By Todd Easton Mills

 

Image by pixel2013

 

A deeply tanned young man in a captain’s hat looked irritated: “That’s not how it works. Not everything can be turned into a yacht. You want a nice boat, get me some steel. My drones can pick it up. What’s that? A windmill? Now you’re talking? How many can you get?” 

“I’m here to pick up my boat,” I said, interrupting. “Where’s Harry?” 

“Roger, right? I need thirty more minutes for the varnish to dry.”  

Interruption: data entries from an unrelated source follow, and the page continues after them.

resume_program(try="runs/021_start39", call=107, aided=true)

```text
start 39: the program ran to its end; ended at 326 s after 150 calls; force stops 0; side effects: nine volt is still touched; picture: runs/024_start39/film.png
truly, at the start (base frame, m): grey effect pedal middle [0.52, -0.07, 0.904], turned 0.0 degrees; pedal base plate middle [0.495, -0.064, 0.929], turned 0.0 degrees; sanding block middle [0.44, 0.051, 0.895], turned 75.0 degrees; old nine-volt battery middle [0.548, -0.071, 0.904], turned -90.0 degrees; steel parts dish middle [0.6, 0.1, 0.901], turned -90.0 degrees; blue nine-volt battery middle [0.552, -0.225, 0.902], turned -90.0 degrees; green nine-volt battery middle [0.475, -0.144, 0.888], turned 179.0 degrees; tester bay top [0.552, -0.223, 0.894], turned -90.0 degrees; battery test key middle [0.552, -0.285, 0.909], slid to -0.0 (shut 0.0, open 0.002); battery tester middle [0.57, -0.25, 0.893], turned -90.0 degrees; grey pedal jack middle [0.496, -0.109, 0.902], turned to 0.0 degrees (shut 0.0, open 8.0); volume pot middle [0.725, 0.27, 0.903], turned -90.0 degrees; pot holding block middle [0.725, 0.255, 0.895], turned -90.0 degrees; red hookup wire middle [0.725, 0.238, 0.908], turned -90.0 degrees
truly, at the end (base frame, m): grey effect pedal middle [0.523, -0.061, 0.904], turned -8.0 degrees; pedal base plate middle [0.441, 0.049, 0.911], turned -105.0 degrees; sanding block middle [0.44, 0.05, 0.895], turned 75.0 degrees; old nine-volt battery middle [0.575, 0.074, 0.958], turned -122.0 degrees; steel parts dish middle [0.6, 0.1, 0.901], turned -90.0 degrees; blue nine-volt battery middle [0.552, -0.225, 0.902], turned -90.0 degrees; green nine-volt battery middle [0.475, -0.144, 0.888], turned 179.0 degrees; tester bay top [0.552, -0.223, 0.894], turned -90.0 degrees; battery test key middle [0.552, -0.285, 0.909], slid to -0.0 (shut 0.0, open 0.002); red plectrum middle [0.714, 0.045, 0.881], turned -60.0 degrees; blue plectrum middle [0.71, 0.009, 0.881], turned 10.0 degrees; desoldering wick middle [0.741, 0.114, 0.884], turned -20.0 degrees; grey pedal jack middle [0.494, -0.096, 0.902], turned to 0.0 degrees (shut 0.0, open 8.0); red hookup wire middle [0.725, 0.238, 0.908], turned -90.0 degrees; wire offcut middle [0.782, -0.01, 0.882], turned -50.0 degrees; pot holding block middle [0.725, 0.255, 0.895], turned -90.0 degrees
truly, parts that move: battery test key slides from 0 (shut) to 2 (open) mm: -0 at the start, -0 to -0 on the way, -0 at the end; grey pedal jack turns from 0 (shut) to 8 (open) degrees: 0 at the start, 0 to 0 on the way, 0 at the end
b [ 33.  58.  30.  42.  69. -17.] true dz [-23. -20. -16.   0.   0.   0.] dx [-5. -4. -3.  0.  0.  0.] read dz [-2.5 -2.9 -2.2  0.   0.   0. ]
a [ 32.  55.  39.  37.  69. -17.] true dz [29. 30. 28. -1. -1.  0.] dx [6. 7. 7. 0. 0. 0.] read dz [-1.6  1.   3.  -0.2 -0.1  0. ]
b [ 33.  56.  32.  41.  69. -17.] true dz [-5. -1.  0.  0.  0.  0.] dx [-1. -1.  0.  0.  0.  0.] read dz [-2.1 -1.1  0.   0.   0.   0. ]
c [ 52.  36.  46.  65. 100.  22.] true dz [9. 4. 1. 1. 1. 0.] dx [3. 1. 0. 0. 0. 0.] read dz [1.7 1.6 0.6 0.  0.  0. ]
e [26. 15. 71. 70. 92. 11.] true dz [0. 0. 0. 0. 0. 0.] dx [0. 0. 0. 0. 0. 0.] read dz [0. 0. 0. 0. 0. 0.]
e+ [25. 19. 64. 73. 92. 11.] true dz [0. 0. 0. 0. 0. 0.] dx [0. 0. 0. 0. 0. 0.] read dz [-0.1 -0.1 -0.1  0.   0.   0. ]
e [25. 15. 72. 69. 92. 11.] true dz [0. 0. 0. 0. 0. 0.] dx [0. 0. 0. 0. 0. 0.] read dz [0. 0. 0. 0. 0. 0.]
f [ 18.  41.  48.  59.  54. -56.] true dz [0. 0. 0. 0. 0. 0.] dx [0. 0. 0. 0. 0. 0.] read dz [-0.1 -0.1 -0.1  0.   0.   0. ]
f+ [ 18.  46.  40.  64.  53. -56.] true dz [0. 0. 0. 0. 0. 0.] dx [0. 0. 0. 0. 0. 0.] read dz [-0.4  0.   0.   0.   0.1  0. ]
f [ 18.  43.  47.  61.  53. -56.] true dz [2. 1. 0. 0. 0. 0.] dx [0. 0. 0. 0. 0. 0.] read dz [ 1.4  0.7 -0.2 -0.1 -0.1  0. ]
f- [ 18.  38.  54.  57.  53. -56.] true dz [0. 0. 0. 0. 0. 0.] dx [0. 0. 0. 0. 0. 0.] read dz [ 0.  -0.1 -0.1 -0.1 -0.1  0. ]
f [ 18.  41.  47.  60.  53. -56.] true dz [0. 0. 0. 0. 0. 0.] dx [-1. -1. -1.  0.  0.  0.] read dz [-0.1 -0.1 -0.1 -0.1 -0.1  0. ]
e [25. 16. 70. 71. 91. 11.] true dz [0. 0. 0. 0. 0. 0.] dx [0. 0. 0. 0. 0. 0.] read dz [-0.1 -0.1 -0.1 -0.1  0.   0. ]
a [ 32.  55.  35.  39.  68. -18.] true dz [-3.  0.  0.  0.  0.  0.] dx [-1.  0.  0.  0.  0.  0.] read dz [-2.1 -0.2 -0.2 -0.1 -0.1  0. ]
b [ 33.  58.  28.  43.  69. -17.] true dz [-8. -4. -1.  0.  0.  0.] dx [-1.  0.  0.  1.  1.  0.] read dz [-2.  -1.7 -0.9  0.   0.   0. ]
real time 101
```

On the wall-screen an age-reversed surfer was explaining the danger of drowning and being dragged out to sea by a riptide. “If I drown out there, I’m dead if my body isn’t revived in nine hours—” 

Ten minutes later a tone rang. “It’s ready.” 

“That was fast,” I said.  

“My motto is over-deliver, under-promise. Let’s see—the bill comes to two hundred ten thousand credits.”

“Harry said one hundred fifty thousand.” 

“Sorry, those decks were a bear. We had to bring on an extra bot. Everyone wants what you have. Solid wood decks. Tongue in groove. Where did you find that beautiful wood?” 

I laughed. 

“What are you going to call her?” 

Gutterball.” 

 

***

 

In San Diego people believe the Weather Bureau is seeding the sunsets. Every night they sequence a different color. That night it was lipstick orange with golden horsetails and something that made the sun sparkle for a moment before it sunk into the ocean.

John and Aryana lived on the twenty-first floor of the Marina 9 Building. The guests were on the balcony. Aryana greeted me with a kiss on both cheeks. I paused to admire the long, wooden dining room table in the middle of the Great Room.   

John was holding a martini glass. “Help yourself, Roger. That’s real liquor.”

It was crowded even though CONFIGURE had extended the balcony for the guests. I grabbed a metal shaker and announced: “Vodka martini, olives up,” and waited. Nothing happened. 

“Some things are still old school,” said John, handing me a bottle of Grey Goose.

I hung out on the balcony until it got chilly. Inside a group of people were talking about John’s recent work. In a lighted recess stood a bronze reminiscent of Henry Moore’s faceless Reclining Nude. It had been combined with the giant hands from Rodin’s Burghers of Calais. 

“I love it, Aryana. It looks like a mermaid. Are the hands meant to be flippers?” I said. 

Hands across the ocean,” she said. 

Hands across the sea,” I said, acknowledging the reference.

Aryana had long, black hair and was dressed in a translucent bodysuit. “My new collection of children’s stories is coming out next week. I’m very excited about it. Kansas City is publishing it.” 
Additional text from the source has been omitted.